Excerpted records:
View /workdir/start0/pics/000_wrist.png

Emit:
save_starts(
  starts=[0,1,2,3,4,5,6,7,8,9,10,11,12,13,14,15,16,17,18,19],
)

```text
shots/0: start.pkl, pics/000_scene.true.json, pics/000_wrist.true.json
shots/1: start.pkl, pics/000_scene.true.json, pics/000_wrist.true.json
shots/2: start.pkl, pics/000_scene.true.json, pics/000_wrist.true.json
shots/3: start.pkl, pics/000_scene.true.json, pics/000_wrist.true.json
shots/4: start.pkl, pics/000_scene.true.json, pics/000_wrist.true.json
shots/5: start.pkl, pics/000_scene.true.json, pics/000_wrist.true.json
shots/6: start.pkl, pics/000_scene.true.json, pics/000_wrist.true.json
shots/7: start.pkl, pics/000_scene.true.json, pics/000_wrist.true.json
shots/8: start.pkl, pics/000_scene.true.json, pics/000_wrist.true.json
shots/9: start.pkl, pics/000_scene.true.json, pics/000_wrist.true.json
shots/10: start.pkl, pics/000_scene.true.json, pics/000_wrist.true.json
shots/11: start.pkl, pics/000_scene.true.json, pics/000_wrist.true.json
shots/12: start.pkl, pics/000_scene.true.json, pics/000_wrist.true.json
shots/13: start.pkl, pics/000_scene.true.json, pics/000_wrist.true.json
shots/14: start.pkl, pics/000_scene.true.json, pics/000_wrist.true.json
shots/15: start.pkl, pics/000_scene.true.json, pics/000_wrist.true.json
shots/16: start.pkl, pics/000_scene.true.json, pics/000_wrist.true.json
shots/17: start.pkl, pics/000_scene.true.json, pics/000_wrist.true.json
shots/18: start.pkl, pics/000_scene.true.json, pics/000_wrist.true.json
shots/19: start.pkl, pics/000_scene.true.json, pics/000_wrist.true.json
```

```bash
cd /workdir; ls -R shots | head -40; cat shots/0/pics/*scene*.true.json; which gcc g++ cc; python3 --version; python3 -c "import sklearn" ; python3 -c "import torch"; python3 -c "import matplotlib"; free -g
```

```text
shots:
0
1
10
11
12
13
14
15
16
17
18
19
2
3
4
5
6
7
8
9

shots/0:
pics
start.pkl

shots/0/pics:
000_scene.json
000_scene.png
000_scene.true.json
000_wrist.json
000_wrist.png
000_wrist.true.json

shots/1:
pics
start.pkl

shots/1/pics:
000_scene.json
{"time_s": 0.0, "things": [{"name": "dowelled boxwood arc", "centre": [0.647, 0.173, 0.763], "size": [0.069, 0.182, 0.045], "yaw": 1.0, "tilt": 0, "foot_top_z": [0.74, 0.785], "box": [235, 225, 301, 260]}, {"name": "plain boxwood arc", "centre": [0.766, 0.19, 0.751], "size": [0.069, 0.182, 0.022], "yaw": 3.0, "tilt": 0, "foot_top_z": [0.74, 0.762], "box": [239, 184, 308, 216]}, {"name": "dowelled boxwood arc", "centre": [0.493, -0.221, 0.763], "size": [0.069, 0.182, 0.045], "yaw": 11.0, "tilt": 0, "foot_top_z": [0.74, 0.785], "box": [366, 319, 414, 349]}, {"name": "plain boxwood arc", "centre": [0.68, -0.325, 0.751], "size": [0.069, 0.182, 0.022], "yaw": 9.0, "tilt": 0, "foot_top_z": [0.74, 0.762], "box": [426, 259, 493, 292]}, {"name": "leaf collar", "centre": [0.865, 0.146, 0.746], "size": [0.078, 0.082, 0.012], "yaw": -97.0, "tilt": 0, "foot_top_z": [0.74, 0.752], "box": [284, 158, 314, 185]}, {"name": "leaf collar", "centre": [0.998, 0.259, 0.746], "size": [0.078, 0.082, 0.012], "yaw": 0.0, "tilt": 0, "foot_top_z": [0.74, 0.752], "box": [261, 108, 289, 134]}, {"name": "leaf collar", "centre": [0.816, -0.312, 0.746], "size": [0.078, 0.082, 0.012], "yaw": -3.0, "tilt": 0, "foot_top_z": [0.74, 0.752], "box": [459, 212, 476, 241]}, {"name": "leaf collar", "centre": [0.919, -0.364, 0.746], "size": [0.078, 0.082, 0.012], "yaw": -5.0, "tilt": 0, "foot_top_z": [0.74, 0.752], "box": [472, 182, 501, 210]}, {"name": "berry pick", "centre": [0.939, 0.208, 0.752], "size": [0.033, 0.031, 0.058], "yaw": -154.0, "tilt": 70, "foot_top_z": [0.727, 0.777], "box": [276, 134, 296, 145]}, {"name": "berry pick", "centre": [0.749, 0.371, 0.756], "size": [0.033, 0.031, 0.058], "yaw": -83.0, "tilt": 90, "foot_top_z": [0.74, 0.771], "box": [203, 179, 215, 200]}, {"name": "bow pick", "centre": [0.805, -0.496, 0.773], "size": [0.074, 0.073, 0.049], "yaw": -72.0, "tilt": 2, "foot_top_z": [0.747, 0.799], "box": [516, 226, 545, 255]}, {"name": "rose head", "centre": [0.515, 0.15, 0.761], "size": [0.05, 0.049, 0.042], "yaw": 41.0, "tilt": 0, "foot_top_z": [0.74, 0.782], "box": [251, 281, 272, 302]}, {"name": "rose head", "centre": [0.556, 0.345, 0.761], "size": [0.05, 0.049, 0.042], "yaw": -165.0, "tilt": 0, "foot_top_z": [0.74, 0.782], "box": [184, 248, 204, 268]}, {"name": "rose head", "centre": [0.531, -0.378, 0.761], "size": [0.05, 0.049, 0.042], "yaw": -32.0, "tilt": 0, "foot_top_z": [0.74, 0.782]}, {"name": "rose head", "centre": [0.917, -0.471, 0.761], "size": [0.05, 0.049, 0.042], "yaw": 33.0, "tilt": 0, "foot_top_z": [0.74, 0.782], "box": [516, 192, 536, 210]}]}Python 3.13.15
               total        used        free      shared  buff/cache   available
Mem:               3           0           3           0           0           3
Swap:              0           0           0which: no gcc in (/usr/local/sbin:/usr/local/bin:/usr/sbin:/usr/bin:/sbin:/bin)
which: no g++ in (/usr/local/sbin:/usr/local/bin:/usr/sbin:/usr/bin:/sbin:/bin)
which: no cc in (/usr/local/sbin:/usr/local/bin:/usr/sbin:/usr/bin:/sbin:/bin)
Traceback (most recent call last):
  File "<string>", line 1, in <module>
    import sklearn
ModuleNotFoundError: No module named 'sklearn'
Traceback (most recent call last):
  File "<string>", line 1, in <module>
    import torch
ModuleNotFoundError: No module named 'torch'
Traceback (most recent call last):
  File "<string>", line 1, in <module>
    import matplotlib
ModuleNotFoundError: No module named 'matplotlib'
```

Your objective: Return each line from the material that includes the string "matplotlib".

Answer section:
cd /workdir; ls -R shots | head -40; cat shots/0/pics/*scene*.true.json; which gcc g++ cc; python3 --version; python3 -c "import sklearn" ; python3 -c "import torch"; python3 -c "import matplotlib"; free -g
    import matplotlib
ModuleNotFoundError: No module named 'matplotlib'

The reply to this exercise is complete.